Voor het beschrijven van pagina's hadden we een sjabloontaal genaamd RTML, die zogenaamd ergens voor stond, maar die ik feitelijk naar Rtm heb vernoemd. RTML was Common Lisp aangevuld met enkele macro's en bibliotheken, en verborgen onder een structuureditor die het deed lijken alsof het syntax had.

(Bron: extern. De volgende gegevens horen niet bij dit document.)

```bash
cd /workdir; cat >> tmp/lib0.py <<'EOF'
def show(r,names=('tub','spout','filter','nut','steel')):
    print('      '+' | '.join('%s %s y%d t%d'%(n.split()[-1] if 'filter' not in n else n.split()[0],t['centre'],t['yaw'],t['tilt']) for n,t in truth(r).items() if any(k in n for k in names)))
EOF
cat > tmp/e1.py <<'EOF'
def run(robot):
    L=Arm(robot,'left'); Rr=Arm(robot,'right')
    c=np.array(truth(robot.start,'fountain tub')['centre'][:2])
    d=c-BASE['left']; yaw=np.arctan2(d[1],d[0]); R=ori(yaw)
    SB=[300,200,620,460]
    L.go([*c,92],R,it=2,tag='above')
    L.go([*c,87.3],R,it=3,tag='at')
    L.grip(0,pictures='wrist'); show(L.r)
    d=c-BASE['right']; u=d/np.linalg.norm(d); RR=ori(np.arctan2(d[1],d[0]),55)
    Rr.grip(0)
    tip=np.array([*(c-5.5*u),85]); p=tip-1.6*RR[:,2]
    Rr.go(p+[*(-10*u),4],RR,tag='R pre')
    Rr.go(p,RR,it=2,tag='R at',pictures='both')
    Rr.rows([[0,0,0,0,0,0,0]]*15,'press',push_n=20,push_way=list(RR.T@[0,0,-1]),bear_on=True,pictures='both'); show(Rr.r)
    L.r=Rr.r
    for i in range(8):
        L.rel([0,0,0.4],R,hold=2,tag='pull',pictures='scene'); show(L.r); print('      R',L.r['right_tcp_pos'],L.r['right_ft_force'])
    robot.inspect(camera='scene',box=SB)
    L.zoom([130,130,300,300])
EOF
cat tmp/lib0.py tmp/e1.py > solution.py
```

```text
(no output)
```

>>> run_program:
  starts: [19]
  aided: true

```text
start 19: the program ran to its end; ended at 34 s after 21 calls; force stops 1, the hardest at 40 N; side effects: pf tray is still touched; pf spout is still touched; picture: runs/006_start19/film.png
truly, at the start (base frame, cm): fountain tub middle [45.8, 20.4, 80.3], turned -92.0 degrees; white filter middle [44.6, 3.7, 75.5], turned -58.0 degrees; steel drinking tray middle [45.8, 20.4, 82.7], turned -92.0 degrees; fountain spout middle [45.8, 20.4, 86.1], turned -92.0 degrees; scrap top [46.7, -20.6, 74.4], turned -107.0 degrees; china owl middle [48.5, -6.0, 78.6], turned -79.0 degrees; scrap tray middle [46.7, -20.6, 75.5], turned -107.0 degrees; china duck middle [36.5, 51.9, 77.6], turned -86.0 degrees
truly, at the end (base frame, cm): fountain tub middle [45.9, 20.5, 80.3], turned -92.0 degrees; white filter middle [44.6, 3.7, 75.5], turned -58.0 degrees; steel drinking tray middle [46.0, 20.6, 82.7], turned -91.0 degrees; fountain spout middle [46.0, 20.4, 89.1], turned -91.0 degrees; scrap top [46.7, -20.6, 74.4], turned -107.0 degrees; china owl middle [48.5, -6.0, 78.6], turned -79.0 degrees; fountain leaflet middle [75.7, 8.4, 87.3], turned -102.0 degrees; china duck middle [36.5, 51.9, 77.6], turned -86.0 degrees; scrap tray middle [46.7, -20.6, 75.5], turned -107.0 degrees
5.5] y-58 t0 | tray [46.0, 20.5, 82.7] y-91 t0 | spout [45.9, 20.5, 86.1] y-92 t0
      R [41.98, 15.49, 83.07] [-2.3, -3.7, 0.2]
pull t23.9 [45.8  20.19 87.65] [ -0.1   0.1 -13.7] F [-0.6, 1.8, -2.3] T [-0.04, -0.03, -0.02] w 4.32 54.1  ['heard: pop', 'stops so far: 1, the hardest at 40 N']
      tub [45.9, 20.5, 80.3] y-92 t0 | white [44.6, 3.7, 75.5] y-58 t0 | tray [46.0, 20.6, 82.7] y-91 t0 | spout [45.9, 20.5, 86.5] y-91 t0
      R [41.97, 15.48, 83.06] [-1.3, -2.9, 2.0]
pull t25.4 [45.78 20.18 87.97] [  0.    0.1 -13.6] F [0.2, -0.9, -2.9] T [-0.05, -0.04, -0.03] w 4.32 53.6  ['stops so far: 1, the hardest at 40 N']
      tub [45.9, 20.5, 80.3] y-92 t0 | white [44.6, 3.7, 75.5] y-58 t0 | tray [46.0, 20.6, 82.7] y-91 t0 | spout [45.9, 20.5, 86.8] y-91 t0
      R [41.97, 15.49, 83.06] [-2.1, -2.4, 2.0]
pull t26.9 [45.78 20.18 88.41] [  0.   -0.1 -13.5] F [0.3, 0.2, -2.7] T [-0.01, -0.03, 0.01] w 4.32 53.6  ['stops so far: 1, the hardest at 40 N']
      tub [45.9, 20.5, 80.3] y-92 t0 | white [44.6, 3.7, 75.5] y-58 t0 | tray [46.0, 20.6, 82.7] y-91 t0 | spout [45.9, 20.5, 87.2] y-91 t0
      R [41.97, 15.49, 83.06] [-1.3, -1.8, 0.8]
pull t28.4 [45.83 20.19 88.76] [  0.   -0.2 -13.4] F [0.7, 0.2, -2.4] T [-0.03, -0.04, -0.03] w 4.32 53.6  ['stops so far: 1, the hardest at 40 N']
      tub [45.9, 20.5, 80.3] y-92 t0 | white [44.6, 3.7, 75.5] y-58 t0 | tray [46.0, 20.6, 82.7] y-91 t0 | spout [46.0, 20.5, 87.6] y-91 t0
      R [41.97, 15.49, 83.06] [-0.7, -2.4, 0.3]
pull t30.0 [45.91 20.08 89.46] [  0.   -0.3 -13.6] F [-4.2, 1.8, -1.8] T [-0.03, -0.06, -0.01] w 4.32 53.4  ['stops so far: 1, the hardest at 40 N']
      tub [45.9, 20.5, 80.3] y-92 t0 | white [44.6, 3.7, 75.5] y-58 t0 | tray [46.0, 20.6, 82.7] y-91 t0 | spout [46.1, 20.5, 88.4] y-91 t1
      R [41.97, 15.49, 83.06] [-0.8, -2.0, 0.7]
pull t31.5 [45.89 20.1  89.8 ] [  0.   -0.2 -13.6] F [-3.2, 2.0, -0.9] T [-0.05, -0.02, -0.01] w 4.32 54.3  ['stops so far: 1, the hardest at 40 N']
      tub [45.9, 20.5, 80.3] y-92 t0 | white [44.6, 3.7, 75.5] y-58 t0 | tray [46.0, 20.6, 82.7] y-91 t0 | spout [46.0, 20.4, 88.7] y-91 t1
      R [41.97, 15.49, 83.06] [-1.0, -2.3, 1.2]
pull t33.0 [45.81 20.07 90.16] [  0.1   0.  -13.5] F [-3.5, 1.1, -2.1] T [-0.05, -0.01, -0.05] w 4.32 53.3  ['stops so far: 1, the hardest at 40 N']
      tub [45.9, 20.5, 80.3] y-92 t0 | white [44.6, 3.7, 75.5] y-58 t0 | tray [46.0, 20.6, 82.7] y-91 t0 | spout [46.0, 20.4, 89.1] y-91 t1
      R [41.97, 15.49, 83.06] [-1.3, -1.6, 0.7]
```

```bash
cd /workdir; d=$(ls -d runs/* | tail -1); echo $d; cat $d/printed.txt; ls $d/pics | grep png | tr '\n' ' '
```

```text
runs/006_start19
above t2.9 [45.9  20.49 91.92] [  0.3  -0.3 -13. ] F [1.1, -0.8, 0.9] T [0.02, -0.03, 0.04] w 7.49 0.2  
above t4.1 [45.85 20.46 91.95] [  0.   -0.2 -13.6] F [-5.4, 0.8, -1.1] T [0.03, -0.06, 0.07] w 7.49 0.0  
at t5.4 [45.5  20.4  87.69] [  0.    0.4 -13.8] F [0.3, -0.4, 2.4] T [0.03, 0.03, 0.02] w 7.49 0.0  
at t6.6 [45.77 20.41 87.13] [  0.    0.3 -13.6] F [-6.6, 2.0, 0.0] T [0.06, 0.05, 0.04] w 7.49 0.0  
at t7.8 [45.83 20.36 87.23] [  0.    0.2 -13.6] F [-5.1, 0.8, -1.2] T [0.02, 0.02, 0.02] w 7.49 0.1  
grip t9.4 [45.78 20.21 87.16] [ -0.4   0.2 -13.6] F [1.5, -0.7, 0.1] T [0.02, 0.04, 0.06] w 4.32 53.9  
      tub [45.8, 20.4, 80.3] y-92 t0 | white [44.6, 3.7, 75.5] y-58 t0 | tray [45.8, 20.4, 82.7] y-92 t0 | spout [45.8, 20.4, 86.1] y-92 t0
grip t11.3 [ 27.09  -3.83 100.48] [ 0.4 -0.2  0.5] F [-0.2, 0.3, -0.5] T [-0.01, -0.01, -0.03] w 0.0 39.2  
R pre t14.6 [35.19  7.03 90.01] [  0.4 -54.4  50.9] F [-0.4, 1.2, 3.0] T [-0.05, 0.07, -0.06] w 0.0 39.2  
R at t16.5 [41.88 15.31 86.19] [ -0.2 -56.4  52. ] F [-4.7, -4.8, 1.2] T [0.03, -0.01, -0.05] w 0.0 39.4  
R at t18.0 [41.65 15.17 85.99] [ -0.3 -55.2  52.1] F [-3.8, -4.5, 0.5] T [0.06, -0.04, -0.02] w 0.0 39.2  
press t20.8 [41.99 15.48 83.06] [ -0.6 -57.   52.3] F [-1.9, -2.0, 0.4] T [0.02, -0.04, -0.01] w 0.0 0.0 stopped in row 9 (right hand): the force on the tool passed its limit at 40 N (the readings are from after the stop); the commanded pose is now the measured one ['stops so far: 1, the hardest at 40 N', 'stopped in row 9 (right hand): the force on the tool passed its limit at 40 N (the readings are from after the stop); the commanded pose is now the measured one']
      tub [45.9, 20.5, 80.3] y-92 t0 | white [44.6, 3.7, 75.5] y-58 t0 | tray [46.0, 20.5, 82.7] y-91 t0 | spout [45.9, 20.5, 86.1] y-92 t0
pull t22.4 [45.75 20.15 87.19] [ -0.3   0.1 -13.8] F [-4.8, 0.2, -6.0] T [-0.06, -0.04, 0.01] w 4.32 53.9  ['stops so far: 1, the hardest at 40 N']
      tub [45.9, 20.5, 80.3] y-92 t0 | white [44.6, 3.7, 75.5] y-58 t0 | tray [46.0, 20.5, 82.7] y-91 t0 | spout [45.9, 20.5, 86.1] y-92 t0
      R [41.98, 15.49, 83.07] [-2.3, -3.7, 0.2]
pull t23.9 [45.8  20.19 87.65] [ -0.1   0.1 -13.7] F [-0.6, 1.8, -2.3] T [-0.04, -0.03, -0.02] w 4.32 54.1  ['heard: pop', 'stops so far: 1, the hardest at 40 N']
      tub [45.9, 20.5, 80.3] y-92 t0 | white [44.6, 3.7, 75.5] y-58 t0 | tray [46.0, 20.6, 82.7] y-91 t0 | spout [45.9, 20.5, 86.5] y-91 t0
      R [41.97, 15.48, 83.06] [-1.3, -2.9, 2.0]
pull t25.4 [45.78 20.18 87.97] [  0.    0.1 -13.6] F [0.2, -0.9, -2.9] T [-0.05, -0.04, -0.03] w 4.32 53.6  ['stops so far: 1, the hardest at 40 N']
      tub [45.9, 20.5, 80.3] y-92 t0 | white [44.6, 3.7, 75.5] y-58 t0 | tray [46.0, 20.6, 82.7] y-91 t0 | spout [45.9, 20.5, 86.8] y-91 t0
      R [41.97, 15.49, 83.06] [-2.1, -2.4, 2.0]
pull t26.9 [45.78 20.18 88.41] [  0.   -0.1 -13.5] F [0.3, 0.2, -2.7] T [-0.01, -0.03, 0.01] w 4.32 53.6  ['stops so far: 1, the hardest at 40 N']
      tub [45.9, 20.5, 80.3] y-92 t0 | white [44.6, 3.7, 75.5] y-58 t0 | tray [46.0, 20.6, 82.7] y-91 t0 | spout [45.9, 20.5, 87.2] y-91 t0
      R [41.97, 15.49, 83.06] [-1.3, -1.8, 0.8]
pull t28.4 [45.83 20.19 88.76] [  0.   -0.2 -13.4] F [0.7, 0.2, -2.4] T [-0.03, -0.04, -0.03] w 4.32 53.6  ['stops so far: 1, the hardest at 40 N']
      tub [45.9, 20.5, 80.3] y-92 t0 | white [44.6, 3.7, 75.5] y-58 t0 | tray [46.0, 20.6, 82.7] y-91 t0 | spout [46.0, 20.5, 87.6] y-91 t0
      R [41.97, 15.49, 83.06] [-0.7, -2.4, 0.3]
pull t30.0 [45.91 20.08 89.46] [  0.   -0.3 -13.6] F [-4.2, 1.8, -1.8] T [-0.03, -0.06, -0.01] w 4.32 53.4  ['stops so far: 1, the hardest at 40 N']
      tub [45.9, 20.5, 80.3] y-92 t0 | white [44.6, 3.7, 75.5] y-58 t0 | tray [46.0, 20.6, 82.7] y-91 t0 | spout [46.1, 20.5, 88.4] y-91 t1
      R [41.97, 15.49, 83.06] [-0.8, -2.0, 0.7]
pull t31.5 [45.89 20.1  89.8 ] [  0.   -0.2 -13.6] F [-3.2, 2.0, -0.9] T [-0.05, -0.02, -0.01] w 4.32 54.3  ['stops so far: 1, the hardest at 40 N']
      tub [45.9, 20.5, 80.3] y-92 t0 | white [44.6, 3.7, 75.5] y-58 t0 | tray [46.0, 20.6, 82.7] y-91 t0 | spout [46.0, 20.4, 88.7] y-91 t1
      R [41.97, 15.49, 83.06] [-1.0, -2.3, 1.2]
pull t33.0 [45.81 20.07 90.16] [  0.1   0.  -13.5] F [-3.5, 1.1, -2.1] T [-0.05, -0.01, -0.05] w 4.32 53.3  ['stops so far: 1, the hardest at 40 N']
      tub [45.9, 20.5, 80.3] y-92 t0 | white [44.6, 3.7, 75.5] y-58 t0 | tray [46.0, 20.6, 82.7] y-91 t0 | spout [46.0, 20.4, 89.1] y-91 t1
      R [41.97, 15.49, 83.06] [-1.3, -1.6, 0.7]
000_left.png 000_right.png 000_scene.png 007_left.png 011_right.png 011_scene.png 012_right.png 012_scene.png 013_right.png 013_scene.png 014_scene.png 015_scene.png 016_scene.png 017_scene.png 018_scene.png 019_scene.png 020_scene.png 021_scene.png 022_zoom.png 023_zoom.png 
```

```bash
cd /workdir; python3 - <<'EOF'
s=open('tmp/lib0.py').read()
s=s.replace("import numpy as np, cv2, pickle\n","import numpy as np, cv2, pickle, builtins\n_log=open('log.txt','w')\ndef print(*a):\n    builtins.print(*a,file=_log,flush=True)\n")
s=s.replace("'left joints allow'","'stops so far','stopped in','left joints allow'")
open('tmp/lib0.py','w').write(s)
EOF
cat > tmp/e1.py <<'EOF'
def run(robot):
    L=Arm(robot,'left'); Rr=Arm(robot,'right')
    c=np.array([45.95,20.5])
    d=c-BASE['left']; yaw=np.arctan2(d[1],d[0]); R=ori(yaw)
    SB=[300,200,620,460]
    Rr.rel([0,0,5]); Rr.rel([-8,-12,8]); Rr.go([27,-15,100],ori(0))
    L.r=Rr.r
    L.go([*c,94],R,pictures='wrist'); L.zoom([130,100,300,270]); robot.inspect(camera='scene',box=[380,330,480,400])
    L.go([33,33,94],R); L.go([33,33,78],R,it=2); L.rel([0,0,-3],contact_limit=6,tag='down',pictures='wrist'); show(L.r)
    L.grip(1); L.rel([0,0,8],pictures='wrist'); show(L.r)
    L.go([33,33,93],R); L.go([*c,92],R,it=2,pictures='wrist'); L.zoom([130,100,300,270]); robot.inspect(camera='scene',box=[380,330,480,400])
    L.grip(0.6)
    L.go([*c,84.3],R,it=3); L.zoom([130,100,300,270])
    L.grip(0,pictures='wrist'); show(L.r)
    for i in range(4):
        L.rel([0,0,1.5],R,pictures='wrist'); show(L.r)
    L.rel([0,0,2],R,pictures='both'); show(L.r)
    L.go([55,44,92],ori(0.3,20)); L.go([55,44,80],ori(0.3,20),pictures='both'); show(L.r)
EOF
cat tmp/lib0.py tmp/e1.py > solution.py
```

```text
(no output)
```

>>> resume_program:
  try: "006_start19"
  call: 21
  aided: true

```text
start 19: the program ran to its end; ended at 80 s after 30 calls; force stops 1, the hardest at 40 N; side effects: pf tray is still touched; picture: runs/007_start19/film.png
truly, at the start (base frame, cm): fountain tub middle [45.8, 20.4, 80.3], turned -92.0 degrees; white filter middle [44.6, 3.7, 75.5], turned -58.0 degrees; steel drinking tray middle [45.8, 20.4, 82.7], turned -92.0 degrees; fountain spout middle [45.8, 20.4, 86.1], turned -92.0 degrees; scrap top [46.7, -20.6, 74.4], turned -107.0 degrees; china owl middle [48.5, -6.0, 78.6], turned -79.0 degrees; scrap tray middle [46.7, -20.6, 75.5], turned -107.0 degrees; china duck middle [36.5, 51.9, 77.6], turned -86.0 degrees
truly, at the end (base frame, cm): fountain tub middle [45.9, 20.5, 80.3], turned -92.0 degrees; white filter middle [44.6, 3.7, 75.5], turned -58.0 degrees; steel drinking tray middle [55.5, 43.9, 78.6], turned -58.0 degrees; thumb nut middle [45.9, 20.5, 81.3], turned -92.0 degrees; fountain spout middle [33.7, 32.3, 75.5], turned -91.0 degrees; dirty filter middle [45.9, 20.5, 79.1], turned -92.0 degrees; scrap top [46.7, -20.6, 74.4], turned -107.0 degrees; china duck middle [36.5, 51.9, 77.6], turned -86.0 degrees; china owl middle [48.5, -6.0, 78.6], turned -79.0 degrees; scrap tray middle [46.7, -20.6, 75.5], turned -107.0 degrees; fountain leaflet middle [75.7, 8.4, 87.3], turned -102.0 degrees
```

Omdat we continue releases deden, had onze software eigenlijk geen versies. Maar in die tijd verwachtte de vakpers versies, dus verzonnen we ze. Als we veel aandacht wilden krijgen, maakten we het versienummer een geheel getal. Dat 'versie 4.0'-icoon werd overigens gegenereerd door onze eigen knopgenerator. De hele Viaweb-site was gemaakt met onze software, ook al was het geen online winkel, omdat we wilden ervaren wat onze gebruikers deden.
Aan het einde van 1997 brachten we een algemene zoekmachine voor winkelen uit, genaamd Shopfind. Het was behoorlijk geavanceerd voor die tijd. Het had een programmeerbare crawler die de meeste verschillende online winkels kon doorzoeken en de producten kon selecteren.